Process Improvement

Process Improvement: Avoiding Challenges in Measuring Success

Business process improvement initiatives are paying off across the industry, but how do you measure success?

We share four challenges you may encounter in this process. Many companies find success with individual business process improvement (BPI) projects, but struggle to overcome initial challenges or identify exactly where to begin their improvement efforts There are also companies.

Whether the team has a continuous improvement program or this is his first BPI effort, understanding how to anticipate challenges in measuring success will help both on paper and in practice.

Challenges in Measuring Business Process Improvement Effectiveness

The most common challenges we see when running and measuring BPI projects are unclear performance metrics, data access issues, lack of resources for interpretation, and fear of personal consequences. If you're struggling to decide which process to improve first, anticipating these four common roadblocks can help minimize resistance. Encountering resistance everywhere, these roadblocks can guide your team's efforts before embarking on business process improvement initiatives.

BPI is difficult to measure due to these challenges. Some will happen before the project starts, but being prepared for them can reduce team setbacks and increase success rates. These roadblocks often result from inefficient or outdated processes that need to be addressed before any BPI initiative can begin.

Common Challenges in Measuring Success

When evaluating the performance of a BPI project after the fact, the following four common measurement challenges can reveal where improvements can be made for the next project.

Unclear or useless KPIs Measurement choices can impact the success of BPI initiatives before they are launched. You need to define how to measure process performance, set priorities, and guide your team. These measurements may come from your current or desired process, and may require multiple metrics to get the full picture.

We also need to be aware of the processes affected by the results we want to improve.

For example, return on investment (ROI) is often a benchmark for project success. ROI measures the profitability of an investment so that it can be compared to other investments. The goal is to measure the return on investment for that cost.

An ROI analysis indicates a level of commitment to understanding and measuring the business value created by a BPI investment, but there may be other measures that look directly at the process rather than the outcome. These measurements not only capture visible changes more accurately, but also help in process improvement efforts.

Let's take a look at one specific process operation that could be improved: product movement within the oven. A specific nitrogen flow is required at a specific temperature and time. A production line must move at a constant speed. Deviations in any of these measurements will result in variability in the process. Lack of accurate data on all of these parameters delays identification of the root cause of variability. These metrics drive the process.

2. Data Access Issues When Measuring BPI

Performance management efforts can be delayed or completely derailed when the data and IT systems associated with the project or process in question are difficult to access. For example, related data can be stored on different platforms, complicating One Source of Truth. How do you decide which data points to focus on and how do you make them visible to relevant stakeholders?

The bigger the company, the more data theaters there are. interact with each other. To ensure that you have access to a single source of truth, see the current state of your processes and map which data is used for which metrics. Do you have a process in place to check the single source of truth when a data point is missing or wrong? should be visible in one place.

3. Lack of Resources for Interpretation

Even with the best data systems, the time and access required to interpret data for reports and dashboards can waste team resources. A streamlined process should minimize the amount of data interpretation required.

But what if BPI projects streamline data processes? The availability of skilled resources and labor in the current climate should be considered. You should also check if this project is wasting resources on other parallel projects or if the team is prioritizing skills elsewhere.

A common solution is to automate the measurements to limit the need for interpretation from the outset. Automation applies to rule-based data.
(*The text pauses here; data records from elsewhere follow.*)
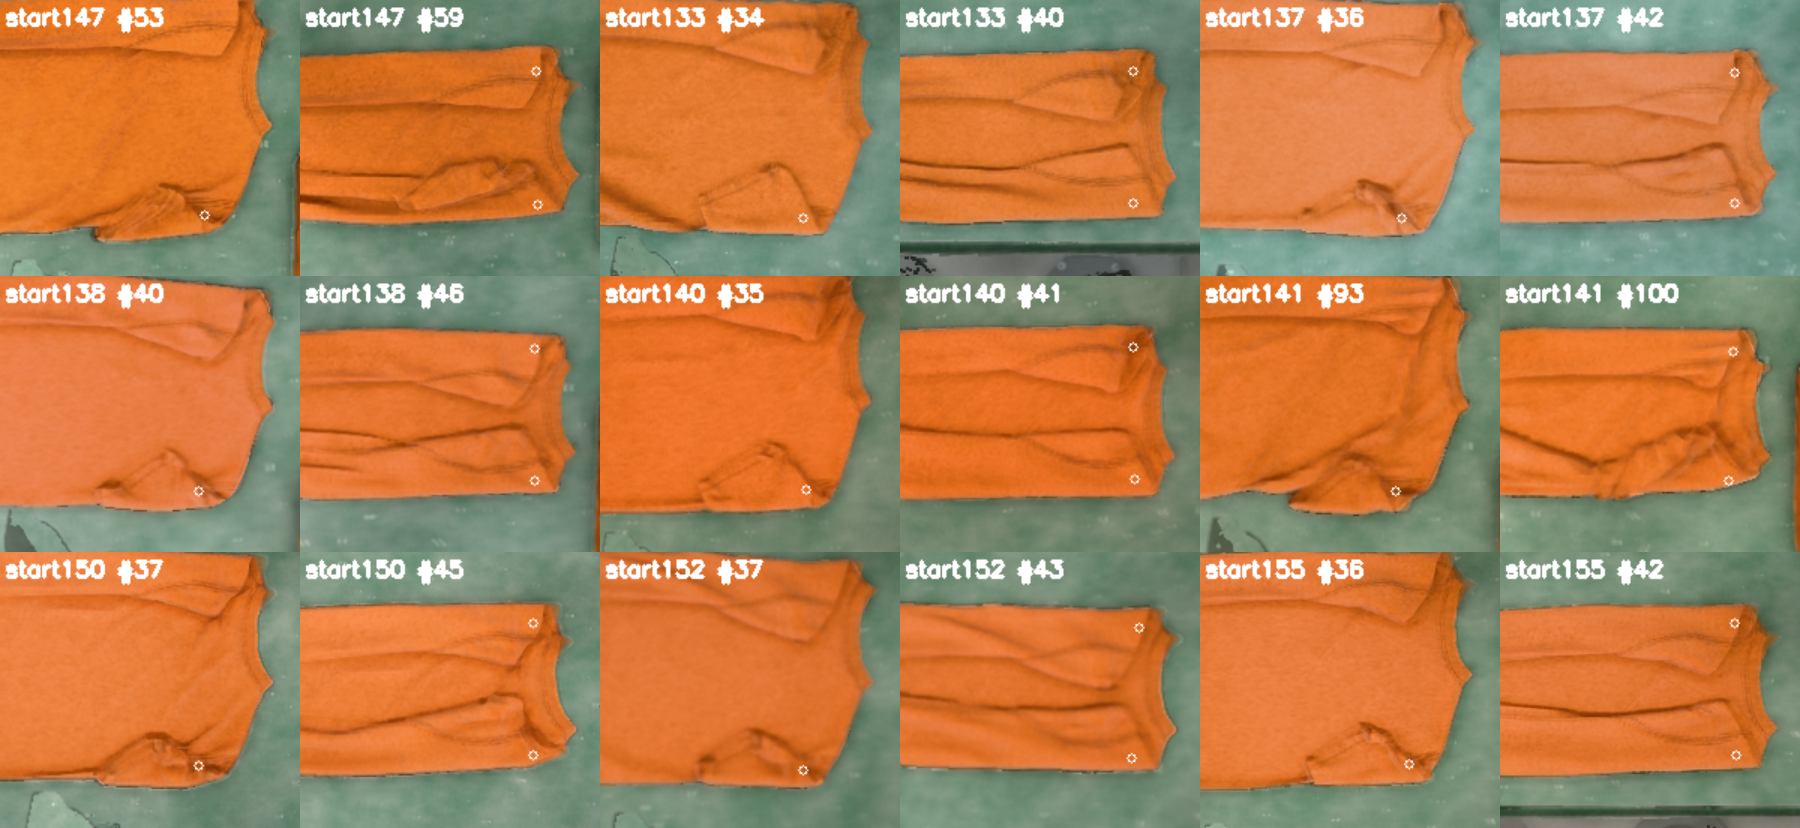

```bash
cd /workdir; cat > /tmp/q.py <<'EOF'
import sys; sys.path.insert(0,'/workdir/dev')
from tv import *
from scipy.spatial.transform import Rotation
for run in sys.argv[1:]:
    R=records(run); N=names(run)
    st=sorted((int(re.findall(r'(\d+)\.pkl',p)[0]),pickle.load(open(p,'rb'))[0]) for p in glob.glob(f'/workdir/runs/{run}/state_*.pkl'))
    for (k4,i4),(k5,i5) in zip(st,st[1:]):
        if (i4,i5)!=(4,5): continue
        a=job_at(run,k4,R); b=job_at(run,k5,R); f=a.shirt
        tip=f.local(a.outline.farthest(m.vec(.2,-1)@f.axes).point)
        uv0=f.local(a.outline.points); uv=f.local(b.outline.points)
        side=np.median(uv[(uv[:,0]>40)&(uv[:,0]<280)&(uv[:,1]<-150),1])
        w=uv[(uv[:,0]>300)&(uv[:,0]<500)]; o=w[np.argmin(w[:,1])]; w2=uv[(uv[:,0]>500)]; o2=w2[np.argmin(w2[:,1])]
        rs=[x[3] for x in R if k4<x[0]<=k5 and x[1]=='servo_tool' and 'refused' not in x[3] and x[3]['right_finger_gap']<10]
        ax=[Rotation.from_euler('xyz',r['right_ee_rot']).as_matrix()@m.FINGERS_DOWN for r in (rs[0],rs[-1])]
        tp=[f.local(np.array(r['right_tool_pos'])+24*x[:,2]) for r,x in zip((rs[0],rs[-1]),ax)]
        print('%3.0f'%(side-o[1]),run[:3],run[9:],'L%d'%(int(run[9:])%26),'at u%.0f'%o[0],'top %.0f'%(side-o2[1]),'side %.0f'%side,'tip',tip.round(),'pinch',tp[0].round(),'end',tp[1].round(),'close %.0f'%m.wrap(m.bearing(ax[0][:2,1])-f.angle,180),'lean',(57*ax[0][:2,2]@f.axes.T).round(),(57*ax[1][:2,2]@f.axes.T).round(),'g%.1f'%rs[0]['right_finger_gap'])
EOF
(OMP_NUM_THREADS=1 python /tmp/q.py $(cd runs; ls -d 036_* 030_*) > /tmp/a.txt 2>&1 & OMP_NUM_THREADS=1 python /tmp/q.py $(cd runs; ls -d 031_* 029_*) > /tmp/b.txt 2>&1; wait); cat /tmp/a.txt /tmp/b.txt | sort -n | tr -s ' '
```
Previously, multiple locations had to be manually visited to collect all the data, but with machine learning, humans are only involved at the critical decision points. As you build automation into your process, ask which steps in your process are slowing you down the most. For example, how can you set aside problematic items that are not optimized because they contain additional questions or decisions needed to move forward?

Letting automation do some of the work frees up human resources to tackle harder problems and interpret them on a larger scale.

4. Fear of Personal Consequences

You may worry that changing how you measure it will affect your tangible success. Using more precise methods of measuring success can lead to discrepancies between past performance and what the new system is showing.

This difference often discourages stakeholders from taking more accurate measurements when older measurements give a better view of process performance. Improving alignment and understanding across the team, especially among leaders, will help the team as a whole understand when change is happening and what it means for them. Talking candidly to your leadership team can help you get a sense of potential performance bells and whistles early in a project. Around these goals, the change management process begins to take shape.

In the long run, prioritizing accuracy over pats on the back based on inaccurate or incomplete performance stats will lead to real, tangible improvements.

Conclusion

The purpose of process improvement is to make business operations easier, more efficient, and improve performance. These four common obstacles can slow, fuel, or cloud process improvement initiatives. Focusing process over results in measurement, aligning data sources and resources for interpretation, and communicating clear goals and change management across the team will lead to success.